Guy Ritchie’s heist epic has a number of fantastic qualities: an excellent cast, anchored by Jason Statham and a Shakespearean Holt McCallany; absolutely balls-to-the-wall action full of nihilistic thrills; Scott Eastwood’s piercing blue eyes, inherited from his father, used in service by a director for the first time ever; and Post Malone getting shot in the head (just joking, Post, you’re a cool dude even if Bud Light sucks). It’s the kind of Dumb Dude Heist Classic we get every couple of years when Michael Mann’s Heat decided to asexually reproduce, and it is a blast and a half to watch unfold.
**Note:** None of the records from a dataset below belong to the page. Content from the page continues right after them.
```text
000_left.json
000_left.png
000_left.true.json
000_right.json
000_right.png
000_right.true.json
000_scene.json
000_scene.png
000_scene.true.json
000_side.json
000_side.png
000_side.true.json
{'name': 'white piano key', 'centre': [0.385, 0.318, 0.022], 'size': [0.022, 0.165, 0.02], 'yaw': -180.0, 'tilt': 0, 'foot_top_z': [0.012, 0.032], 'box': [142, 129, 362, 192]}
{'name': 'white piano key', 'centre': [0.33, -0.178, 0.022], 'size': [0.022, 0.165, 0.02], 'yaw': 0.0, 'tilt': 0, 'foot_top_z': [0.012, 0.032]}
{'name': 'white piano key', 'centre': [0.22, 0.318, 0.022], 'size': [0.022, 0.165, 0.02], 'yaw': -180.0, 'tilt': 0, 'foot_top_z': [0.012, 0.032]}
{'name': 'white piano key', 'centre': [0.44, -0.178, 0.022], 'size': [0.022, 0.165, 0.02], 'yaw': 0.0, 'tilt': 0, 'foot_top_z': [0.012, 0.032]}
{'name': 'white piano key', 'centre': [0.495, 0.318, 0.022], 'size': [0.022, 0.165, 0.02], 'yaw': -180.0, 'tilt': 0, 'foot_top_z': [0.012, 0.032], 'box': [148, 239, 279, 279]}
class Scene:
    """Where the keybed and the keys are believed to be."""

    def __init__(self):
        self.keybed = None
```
More sentimentally, Wrath of Man was both the first movie I saw at my local multiplex after vaccination, and also the first movie I saw with my family when I was able to visit them after two years or so. There are other films that are significantly better on this list, but Wrath of Man will always hold a very special place in my heart.

Superlative: “Best Usage of the Line “Suck Your Own Dick” in an Otherwise Deadly-Serious Action Thriller.”